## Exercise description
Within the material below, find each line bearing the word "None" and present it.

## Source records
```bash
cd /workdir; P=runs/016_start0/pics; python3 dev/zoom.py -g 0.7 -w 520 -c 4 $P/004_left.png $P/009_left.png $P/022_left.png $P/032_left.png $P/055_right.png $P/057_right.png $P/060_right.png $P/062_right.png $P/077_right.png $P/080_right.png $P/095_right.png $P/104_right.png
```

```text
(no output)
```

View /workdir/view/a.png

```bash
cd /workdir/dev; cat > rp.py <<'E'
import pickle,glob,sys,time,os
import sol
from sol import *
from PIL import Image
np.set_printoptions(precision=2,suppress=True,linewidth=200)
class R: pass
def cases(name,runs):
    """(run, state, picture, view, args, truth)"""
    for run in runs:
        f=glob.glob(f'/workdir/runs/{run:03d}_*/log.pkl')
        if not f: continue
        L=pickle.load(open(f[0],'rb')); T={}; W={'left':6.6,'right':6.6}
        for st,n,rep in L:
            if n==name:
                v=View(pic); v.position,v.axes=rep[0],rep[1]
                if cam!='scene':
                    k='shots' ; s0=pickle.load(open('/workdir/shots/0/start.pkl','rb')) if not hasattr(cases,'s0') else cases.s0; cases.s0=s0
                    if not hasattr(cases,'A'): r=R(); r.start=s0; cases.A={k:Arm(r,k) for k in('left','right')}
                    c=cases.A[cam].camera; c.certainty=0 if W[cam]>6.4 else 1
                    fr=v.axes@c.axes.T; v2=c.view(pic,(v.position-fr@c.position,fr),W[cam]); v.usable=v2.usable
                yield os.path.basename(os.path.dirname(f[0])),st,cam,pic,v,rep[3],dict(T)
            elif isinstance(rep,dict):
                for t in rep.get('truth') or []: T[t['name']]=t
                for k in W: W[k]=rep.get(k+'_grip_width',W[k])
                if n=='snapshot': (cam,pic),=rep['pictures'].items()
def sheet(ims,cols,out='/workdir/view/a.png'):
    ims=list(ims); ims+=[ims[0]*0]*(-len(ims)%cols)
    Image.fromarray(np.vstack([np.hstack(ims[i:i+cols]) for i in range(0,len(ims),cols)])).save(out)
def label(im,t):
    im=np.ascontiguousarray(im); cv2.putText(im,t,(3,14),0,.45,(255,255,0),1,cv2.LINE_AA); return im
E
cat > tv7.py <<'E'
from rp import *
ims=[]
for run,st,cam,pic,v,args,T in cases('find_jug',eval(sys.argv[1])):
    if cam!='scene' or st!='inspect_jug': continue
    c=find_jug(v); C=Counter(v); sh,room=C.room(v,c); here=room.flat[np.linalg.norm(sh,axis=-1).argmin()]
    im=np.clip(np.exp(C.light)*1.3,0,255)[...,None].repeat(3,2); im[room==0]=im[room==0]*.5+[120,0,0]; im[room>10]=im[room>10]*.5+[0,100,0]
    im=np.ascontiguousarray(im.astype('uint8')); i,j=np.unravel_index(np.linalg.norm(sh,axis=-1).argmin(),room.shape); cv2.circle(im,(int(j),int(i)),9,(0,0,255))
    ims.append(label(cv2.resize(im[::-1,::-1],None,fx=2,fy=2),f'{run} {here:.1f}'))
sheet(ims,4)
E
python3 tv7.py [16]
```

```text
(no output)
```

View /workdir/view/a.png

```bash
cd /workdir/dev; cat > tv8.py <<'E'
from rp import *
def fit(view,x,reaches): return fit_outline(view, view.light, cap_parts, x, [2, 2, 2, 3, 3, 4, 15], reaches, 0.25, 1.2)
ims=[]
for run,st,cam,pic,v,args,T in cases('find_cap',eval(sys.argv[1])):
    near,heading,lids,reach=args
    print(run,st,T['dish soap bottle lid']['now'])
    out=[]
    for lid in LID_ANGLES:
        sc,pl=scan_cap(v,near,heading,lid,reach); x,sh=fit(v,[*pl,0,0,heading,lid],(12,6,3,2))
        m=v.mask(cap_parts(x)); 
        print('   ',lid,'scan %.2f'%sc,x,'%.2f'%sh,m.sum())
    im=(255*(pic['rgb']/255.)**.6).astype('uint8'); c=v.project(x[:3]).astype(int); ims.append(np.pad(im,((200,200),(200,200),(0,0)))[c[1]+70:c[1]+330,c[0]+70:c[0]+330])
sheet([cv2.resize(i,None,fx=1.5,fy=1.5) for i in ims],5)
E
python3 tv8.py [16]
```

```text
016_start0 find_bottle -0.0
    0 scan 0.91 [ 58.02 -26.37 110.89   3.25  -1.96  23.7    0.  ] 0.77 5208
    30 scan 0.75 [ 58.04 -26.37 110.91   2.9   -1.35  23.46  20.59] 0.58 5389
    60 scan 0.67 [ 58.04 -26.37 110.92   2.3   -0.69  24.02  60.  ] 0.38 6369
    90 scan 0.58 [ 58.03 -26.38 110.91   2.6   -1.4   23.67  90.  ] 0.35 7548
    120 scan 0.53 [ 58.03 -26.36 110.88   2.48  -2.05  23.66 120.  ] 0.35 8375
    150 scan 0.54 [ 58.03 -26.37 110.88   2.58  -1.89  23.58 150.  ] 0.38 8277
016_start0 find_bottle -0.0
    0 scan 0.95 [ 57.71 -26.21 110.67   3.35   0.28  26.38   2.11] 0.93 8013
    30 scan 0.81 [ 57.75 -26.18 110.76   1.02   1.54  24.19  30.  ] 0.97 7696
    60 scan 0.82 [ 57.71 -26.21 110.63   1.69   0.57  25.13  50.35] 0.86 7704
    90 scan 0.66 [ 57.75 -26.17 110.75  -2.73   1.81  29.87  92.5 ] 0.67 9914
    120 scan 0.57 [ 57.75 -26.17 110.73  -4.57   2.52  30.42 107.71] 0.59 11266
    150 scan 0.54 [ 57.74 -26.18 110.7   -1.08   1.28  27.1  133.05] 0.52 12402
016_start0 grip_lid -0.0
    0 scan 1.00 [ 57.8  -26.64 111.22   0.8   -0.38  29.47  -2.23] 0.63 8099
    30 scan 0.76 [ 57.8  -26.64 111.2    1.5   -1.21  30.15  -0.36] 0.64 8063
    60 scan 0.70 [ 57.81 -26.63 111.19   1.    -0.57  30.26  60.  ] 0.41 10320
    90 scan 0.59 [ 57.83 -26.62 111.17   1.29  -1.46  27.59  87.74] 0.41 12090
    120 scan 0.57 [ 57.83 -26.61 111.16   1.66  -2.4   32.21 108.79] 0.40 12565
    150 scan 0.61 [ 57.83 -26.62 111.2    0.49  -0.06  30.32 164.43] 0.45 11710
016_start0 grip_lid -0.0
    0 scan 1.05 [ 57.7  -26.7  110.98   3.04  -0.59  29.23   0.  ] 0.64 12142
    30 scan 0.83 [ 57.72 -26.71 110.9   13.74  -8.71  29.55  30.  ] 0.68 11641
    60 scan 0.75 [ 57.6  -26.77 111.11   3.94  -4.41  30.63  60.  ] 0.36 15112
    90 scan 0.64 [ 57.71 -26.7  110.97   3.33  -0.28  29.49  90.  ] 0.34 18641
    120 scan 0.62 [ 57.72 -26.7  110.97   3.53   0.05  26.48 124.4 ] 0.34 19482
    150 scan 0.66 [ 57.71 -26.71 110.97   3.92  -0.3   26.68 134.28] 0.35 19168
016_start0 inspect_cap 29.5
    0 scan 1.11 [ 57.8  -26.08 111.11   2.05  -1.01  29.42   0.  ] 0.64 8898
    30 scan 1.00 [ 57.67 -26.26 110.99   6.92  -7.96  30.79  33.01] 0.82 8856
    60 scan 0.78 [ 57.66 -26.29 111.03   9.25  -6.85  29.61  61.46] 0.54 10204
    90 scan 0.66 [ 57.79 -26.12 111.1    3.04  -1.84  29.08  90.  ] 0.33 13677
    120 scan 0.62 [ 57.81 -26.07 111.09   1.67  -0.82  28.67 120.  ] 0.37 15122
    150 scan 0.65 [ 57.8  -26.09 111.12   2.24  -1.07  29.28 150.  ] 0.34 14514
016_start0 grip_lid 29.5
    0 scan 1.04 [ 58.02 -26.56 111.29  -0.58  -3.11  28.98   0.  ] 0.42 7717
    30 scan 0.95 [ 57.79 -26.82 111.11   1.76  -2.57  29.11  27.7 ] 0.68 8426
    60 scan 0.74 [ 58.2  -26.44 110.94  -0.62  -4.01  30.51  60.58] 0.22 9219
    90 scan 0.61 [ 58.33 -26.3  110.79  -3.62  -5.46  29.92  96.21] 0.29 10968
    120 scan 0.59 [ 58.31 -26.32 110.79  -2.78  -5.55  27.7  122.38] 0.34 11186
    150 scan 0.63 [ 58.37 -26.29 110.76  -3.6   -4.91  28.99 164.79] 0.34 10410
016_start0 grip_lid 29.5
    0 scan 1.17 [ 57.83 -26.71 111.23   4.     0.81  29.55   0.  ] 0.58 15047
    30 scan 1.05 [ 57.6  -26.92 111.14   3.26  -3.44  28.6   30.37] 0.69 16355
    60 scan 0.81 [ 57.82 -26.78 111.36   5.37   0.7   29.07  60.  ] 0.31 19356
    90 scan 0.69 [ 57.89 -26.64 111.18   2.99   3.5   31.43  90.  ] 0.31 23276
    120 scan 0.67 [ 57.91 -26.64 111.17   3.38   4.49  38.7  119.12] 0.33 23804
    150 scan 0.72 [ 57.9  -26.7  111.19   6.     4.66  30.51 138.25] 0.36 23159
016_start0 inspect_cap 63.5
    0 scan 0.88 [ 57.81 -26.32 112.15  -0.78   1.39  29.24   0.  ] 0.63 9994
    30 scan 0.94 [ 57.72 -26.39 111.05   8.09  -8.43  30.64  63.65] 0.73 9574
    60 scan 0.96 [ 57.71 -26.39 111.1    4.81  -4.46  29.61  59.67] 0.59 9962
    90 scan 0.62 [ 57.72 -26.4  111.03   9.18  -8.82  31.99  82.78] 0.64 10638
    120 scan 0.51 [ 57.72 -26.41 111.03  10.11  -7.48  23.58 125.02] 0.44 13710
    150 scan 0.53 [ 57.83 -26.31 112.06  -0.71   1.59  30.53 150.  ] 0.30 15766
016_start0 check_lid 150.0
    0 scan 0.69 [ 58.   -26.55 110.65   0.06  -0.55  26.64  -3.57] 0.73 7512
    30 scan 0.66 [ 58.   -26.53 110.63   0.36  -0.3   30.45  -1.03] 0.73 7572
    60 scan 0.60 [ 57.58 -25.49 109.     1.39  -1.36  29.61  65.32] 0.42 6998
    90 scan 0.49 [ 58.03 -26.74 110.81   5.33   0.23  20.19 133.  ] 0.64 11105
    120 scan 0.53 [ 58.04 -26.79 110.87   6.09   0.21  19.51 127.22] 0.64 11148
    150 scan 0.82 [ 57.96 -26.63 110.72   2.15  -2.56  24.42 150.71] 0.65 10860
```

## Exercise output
    im=np.clip(np.exp(C.light)*1.3,0,255)[...,None].repeat(3,2); im[room==0]=im[room==0]*.5+[120,0,0]; im[room>10]=im[room>10]*.5+[0,100,0]
    ims.append(label(cv2.resize(im[::-1,::-1],None,fx=2,fy=2),f'{run} {here:.1f}'))
sheet([cv2.resize(i,None,fx=1.5,fy=1.5) for i in ims],5)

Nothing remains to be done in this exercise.